I remember reading that boxer Sonny Liston used to jump rope for hours to the tune “Night Train”. This isn’t exactly the same. At first I put on a Ray Charles CD, but then when my son reclaimed it, I put on Dizzy Gillespie, playing with a raucous Cuban orchestra in concert in Cuba. It’s not that I’m jumping to the music, but the music is there, and in between my sets of jumping rope, the music is moving, and it keeps me moving.

This music is good. A lot of percussion, soaring trumpet, clarinet, baritone sax, the works. And soaring is the word for it. It gives you a feeling of levitation. So I do this for half an hour or so, and it’s a good work out. But then I began to think. The feeling of the music reminded me of something. It reminded me of being young.

In more recent years, I got into a different habit. I’d take my morning cup of tea into the living room, and I’d sit there listening to a Mozart piano concerto. Now Mozart can rock out, too, but you get a different feeling. Amid all the movement of the music, there is a feeling of serenity. It’s a serenity that comes from a sense of order that kind of surmounts the music.
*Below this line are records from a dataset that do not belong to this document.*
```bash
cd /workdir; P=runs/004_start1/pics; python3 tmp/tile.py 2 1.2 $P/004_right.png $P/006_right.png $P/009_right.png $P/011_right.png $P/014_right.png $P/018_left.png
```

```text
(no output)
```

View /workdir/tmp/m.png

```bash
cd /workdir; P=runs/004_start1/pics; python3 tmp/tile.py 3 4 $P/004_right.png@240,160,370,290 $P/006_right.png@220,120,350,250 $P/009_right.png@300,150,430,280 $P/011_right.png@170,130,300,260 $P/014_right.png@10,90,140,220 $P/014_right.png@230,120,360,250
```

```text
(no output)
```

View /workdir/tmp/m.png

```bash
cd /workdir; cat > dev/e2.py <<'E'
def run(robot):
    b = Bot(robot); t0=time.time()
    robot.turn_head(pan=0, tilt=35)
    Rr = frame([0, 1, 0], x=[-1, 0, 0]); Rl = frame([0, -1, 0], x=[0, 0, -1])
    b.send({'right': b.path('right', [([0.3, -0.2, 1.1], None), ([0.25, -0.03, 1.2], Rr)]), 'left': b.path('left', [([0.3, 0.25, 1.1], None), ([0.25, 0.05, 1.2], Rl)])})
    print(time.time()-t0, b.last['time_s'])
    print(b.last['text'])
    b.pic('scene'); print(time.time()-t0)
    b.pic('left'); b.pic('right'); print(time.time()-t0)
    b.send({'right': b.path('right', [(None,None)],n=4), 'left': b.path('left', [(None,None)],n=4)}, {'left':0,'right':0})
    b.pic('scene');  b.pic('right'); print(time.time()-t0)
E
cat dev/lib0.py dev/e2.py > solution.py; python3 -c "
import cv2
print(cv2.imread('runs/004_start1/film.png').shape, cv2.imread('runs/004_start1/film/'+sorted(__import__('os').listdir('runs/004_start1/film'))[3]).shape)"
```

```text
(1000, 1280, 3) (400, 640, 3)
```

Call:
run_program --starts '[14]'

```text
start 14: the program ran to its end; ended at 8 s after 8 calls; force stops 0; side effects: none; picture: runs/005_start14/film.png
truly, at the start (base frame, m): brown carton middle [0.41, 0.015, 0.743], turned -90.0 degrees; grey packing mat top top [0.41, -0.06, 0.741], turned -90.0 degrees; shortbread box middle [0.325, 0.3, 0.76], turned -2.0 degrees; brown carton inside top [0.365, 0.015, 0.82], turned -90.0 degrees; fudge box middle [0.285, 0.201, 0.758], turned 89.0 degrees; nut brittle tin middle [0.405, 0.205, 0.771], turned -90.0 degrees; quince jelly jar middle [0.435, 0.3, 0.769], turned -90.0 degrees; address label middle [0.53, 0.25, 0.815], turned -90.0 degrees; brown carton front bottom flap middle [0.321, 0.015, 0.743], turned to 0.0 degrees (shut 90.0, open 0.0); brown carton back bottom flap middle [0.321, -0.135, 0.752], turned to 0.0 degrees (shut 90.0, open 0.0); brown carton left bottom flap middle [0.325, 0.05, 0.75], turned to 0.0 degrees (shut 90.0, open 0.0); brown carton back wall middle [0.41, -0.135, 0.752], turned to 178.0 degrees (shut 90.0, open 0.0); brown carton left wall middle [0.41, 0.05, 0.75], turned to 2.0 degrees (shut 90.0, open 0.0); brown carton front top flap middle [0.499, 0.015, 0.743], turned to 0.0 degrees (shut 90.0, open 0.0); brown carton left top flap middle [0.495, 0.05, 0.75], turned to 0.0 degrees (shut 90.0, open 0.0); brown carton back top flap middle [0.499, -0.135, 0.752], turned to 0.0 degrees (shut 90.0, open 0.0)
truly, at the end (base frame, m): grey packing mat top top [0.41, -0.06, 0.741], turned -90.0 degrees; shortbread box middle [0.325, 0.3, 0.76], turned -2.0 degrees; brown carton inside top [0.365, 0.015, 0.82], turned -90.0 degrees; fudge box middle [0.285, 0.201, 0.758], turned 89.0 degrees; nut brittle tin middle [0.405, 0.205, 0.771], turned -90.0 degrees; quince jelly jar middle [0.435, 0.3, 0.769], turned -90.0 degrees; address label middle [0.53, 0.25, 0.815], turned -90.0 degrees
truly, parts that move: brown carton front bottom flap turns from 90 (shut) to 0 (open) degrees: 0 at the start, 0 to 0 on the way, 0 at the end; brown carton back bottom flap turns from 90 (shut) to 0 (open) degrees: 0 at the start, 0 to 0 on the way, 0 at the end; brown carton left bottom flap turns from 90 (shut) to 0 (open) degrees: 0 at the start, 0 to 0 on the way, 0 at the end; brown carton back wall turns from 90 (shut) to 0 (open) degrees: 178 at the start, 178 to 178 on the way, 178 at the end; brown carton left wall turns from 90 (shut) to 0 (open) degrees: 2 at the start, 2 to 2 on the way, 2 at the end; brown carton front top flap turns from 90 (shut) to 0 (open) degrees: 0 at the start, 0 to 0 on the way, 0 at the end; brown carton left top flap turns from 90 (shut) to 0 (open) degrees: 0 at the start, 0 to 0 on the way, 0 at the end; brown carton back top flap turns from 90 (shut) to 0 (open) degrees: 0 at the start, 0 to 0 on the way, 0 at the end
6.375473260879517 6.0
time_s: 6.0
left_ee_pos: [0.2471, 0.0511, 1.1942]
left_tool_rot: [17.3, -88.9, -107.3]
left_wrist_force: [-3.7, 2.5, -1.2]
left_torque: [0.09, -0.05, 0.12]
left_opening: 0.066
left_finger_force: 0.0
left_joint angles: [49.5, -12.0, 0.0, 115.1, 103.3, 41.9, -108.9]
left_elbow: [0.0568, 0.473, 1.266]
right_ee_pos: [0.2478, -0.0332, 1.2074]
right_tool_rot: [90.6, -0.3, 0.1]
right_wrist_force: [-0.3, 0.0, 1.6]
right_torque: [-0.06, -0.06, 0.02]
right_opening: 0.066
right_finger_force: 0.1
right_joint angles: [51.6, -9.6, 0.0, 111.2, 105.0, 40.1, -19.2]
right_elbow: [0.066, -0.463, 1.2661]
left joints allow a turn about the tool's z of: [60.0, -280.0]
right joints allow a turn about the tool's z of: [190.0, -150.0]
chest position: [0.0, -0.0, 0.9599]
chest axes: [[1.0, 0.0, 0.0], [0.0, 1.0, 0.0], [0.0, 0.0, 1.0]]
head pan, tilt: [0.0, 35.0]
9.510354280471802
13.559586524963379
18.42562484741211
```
There comes a time in life when that feeling of serenity is a good thing. It’s not a denial of turbulence. It’s a transendence.

But then there’s Diz. If anyone transcends, it’s Dizzy Gillespie. Even so, the momentum and force of his music is not about serenity. It’s about movement. It’s about – hey, let’s get going, let’s get on with life. It’s the feeling you get when you go on a college campus and the stereo speakers are in the dorm windows blaring music outdoors and there’s a sense that the party’s just beginning. In my day, people blared the Doors and the Stones. In my house, if I put on Diz in the morning, I get the same call to action. Of course, there’s a time for Mozart and the great complex, interweaving vastness of his music.

Like I said, I’m not as regular as I might be with my Sonny Liston routine. But sometimes a little transcendence before work, either serene or soaring, is not a bad thing.

This is David Moats from Salisbury.

David Moats is the editorial page editor for the Rutland Herald and winner of the 2001 Pulitzer Prize for editorial writing. He spoke from studios at Middlebury College.